A ONG Associação dos Cidadãos para a Descriminalização do Aborto Terapêutico, Ético e Eugênico (ACDATEE), um dos principais movimentos que lutou pela libertação da jovem, comemorou a decisão.
“Celebramos que Kenia seja libertada depois de passar nove anos na prisão. Continuaremos a lutar incansavelmente e coletivamente para libertar as mulheres que ainda estão injustamente detidas”, disse Morena Herrera, diretora da organização.
Segundo a ACDATEE, Kenia era uma das 17 mulheres salvadorenhas presas por complicações e emergências na gravidez que desencadearam um aborto. A Justiça do país centro-americano, que tem uma das legislações mais rígidas sobre os direitos das mulheres, classifica o aborto como ilegal em diversos casos, seja por conta de um estupro, má-formação fetal ou gravidez de risco.

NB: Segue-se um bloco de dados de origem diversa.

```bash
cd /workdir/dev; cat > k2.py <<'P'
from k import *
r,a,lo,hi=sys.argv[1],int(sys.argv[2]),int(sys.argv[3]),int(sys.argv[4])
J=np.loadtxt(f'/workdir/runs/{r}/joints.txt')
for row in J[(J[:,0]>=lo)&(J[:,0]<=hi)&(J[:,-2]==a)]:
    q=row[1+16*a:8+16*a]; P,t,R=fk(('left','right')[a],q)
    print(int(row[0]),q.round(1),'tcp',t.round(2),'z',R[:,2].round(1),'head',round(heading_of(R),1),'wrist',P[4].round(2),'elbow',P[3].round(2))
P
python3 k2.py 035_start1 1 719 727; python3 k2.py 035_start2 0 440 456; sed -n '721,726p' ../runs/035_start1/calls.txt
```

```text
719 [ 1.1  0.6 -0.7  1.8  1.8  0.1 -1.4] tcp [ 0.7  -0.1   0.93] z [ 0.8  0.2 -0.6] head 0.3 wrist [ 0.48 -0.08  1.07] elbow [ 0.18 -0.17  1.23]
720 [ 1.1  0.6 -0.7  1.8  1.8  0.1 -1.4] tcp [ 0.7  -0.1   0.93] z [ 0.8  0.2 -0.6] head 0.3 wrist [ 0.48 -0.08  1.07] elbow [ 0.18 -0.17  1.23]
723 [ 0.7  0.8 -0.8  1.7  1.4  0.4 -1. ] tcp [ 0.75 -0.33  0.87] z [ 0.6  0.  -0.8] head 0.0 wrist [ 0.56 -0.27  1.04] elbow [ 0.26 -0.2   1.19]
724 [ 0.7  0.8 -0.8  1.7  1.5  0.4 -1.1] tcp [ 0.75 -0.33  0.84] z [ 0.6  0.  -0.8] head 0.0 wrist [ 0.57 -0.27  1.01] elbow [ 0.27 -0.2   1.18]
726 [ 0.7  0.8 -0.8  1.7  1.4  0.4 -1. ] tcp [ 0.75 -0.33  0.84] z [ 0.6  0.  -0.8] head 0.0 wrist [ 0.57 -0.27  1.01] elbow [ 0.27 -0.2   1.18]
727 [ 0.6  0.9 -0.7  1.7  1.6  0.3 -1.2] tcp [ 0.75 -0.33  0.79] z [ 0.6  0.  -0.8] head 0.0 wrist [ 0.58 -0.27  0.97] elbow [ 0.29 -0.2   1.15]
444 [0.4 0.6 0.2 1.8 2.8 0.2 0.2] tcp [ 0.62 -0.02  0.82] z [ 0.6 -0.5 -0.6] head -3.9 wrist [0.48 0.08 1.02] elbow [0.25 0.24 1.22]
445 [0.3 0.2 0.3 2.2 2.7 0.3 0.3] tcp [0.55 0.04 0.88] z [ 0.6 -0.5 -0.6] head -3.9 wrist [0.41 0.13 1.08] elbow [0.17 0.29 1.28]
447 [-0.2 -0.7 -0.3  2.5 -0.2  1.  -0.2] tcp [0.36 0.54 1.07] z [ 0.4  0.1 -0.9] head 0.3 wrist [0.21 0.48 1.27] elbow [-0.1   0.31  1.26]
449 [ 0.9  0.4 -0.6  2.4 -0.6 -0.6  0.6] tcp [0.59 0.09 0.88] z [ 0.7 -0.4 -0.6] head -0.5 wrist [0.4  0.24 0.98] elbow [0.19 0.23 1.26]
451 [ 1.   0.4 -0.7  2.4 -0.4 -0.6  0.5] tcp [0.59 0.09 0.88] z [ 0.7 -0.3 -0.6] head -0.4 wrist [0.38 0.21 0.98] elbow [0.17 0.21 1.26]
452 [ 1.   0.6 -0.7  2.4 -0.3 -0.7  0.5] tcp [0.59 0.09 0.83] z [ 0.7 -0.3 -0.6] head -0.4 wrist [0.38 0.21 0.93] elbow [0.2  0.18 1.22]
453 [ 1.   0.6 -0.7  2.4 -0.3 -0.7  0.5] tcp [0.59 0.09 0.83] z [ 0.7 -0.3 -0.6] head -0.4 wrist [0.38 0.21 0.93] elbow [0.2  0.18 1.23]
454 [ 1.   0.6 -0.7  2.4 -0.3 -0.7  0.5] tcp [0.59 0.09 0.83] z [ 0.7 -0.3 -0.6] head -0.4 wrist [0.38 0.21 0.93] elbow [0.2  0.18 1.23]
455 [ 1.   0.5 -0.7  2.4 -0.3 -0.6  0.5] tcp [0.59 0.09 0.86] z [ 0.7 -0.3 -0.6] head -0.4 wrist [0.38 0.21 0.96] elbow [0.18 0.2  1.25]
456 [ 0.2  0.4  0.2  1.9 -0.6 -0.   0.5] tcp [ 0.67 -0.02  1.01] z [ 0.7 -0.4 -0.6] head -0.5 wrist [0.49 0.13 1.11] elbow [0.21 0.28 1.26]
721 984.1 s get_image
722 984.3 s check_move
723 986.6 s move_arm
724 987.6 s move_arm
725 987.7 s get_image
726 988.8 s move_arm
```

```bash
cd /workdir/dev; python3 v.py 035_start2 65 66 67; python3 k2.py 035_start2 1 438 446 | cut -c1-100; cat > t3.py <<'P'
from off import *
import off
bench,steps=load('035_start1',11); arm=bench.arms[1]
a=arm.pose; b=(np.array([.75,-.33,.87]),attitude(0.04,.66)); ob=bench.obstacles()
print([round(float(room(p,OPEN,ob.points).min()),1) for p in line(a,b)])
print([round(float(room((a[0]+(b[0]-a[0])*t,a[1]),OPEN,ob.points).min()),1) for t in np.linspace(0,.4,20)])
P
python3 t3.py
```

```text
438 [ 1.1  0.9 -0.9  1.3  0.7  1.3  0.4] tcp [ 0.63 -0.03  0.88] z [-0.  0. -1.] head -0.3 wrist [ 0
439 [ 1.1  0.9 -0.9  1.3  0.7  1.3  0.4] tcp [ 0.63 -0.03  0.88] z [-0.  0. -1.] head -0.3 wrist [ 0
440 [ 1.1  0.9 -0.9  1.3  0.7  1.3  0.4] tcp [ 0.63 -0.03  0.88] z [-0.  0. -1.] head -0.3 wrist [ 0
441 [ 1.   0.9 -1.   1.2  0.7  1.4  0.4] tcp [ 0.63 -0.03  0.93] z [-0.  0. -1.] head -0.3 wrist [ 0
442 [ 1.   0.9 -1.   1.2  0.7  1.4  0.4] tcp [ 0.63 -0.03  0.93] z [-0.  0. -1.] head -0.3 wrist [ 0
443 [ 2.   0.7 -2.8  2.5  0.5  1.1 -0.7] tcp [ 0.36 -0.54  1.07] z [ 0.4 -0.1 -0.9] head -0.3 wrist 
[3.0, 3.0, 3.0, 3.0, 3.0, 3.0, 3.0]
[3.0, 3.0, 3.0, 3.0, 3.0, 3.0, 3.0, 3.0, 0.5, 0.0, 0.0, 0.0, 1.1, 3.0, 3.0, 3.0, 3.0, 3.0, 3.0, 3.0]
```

Kenia tinha 17 anos e estava no início da faculdade quando foi vítima de violência sexual. Aos 18, enfrentou uma emergência obstétrica sozinha em um celeiro ao lado da casa que dividia com o pai, que a encontrou sangrando e em estado grave.
Quando a emergência chegou, em vez de ser socorrida, a adolescente foi denunciada, presa e condenada por homicídio qualificado a 30 anos de prisão.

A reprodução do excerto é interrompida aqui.